Harel Insurance Investments and Financial Services Ltd. הראל השקעות בביטוח ושרותים פיננסים בע"מ
- Type: Public
- Traded as: TASE: HARL
- Industry: Financial services; Insurance;
- Founded: 1935; 91 years ago
- Founder: Margot and Ernest Hamburger
- Headquarters: Ramat Gan, Israel
- Key people: Yair Hamburger (chairman); Gideon Hamburger (president); Ben Hamburger (vice chairman); Nir Cohen (CEO);
- Products: Life insurance; Provident Funds;
- Operating income: ₪ 14,680 million (2018)
- Net income: ₪ 634 million (2018)
- Number of employees: >5000 (2019)
- Subsidiaries: Harel Insurance Company Ltd. Dikla Insurance Company Ltd. The Israel Credit Insurance Company Ltd. HaMishmar Insurance Agency Ltd.
- Website: www.harel-group.co.il

= Harel Group =

Israeli insurance group

Harel Insurance Investments and Financial Services Ltd. (הראל השקעות בביטוח ושירותים פיננסים בע"מ) is the largest insurance group in Israel. It is a public company whose shares are traded on the Tel Aviv Stock Exchange and is included in the TA-100 Index. It is controlled by the Hamburger family, which owns 49.9% of the company's shares (mainly through a holding company), while the public holds 50.1%.

==History==

In 1935, Ernst and Margot Hamburger, German Jews who moved to Tel Aviv at the time of the British Mandate of Palestine founded HaMishmar, a small insurance agency.

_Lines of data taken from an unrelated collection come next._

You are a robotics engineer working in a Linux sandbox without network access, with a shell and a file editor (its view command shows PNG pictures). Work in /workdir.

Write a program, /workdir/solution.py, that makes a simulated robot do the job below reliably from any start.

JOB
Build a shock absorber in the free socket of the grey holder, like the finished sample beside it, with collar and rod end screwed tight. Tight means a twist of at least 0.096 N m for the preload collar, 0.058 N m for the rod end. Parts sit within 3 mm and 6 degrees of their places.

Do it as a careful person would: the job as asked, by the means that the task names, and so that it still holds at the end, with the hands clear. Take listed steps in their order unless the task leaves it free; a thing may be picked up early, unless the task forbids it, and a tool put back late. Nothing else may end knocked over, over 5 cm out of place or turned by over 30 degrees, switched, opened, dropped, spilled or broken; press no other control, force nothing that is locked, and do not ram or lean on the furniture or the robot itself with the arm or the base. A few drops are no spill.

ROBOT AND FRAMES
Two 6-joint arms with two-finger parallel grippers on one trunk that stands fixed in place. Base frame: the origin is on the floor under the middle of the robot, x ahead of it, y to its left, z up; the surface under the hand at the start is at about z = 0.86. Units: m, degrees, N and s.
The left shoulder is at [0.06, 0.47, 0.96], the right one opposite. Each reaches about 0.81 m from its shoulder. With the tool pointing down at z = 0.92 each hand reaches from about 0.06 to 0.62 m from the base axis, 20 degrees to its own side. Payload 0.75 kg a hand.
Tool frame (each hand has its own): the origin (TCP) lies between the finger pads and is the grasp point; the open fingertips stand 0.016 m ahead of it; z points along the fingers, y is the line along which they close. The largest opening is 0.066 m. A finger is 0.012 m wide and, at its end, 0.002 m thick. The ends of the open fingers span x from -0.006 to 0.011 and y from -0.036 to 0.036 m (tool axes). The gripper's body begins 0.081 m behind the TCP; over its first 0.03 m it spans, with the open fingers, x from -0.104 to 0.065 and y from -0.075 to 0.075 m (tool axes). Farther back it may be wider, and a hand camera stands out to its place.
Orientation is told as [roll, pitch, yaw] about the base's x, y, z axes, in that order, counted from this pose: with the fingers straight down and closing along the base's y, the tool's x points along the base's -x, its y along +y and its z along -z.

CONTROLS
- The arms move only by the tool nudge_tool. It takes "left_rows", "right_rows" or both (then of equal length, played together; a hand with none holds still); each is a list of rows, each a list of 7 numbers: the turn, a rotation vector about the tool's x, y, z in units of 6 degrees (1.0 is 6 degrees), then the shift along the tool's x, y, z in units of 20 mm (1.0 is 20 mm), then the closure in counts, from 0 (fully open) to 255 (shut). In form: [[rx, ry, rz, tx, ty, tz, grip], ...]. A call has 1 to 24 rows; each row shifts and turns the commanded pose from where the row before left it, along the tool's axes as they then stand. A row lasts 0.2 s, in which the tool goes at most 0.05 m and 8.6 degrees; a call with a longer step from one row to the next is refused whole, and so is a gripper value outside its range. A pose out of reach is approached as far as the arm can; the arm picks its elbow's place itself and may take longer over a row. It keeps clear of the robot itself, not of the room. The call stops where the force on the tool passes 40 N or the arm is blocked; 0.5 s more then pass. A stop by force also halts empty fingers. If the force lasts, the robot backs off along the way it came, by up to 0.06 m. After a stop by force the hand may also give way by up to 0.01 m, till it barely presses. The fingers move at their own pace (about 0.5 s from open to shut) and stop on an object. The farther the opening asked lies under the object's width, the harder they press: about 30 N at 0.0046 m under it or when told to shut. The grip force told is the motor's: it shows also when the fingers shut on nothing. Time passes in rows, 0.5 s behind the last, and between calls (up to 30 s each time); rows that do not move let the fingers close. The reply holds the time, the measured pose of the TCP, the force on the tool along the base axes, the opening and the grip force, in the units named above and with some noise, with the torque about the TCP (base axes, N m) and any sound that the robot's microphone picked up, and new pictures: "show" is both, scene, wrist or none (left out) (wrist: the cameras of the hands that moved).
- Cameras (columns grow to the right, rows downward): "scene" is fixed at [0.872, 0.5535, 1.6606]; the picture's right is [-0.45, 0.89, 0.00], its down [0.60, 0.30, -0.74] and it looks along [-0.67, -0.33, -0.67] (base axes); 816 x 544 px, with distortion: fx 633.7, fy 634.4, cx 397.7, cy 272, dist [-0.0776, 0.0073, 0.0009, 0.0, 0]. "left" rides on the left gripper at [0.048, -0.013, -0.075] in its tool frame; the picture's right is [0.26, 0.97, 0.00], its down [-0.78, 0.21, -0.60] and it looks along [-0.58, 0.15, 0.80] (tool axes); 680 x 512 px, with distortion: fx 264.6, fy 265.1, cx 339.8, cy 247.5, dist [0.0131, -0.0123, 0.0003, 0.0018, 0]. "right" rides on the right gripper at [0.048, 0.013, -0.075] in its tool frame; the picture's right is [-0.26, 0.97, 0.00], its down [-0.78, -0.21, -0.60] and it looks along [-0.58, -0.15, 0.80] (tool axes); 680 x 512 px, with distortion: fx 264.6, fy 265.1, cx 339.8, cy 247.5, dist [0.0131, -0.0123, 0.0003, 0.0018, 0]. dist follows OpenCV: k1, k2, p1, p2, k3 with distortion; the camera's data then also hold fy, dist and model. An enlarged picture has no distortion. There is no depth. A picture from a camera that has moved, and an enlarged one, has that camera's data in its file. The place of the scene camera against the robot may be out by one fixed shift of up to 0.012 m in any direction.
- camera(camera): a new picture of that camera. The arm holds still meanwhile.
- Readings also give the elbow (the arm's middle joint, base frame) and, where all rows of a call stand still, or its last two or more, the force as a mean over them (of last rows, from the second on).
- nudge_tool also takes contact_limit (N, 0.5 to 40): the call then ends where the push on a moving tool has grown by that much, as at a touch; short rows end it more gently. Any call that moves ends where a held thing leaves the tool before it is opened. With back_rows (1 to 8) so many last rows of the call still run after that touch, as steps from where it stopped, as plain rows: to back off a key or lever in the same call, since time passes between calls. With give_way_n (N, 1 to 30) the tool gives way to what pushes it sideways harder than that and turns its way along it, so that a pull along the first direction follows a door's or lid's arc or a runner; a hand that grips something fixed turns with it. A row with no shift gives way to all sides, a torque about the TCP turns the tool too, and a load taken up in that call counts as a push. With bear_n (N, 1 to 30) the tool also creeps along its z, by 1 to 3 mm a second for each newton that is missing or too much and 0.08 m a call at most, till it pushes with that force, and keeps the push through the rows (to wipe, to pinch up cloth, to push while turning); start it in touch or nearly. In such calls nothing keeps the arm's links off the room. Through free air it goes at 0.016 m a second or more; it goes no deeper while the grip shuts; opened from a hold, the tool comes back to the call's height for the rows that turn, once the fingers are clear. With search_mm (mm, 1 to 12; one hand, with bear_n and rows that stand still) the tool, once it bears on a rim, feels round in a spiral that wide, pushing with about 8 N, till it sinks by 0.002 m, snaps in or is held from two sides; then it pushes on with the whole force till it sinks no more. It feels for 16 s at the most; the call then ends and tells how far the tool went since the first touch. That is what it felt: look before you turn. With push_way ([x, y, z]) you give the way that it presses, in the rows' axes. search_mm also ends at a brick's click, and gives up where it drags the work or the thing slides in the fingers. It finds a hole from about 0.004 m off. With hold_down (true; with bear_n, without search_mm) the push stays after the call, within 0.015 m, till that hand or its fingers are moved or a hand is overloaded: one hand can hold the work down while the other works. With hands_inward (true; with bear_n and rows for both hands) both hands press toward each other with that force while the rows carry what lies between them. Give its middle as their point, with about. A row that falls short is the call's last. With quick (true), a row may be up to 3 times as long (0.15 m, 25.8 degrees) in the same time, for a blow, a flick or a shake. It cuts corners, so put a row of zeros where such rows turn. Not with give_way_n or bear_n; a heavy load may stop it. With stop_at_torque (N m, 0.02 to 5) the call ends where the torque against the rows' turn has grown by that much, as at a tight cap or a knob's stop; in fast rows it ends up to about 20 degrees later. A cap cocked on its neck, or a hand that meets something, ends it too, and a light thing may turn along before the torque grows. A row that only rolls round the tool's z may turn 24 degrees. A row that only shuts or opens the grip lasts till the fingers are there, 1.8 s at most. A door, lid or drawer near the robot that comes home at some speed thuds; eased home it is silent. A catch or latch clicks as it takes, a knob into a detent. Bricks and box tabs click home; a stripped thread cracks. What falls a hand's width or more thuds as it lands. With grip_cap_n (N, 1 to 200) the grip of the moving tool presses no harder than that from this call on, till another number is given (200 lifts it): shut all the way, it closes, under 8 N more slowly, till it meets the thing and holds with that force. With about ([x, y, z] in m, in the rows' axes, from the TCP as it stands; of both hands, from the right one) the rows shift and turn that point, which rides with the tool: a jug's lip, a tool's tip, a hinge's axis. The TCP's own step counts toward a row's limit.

In 1975, the family established their first insurance company "Harel". In 1982 Harel Insurance and Finances (then known as Harel Hamishmar Investments Ltd.), was established and the ownership of Harel and Hamishmar were transferred to its ownership. The same year, the company had an initial public offering on the Tel Aviv Stock Exchange.

During the 1980s and 1990s the company acquired a number of other insurance companies in Israel (including: Sahar, Zion, Shiloach and Dikla) and consolidated its position to become Israel's third largest insurance group. During the 2000s the company expanded its activities and entered the pension and mutual funds markets.

In 2007, the name of the company was changed to "Harel Insurance Investments and Financial Services Ltd.".

In 2008 Harel Group established the Israel Infrastructure Fund together with Yehuda Raveh and Yaron Kestenbaum, which invests in and manages infrastructure projects in the fields of water, energy and transportation (trains and roads).

In December 2009 Harel acquired EMI, an Israeli mortgage unit of AIG – American International Group for $35.5m.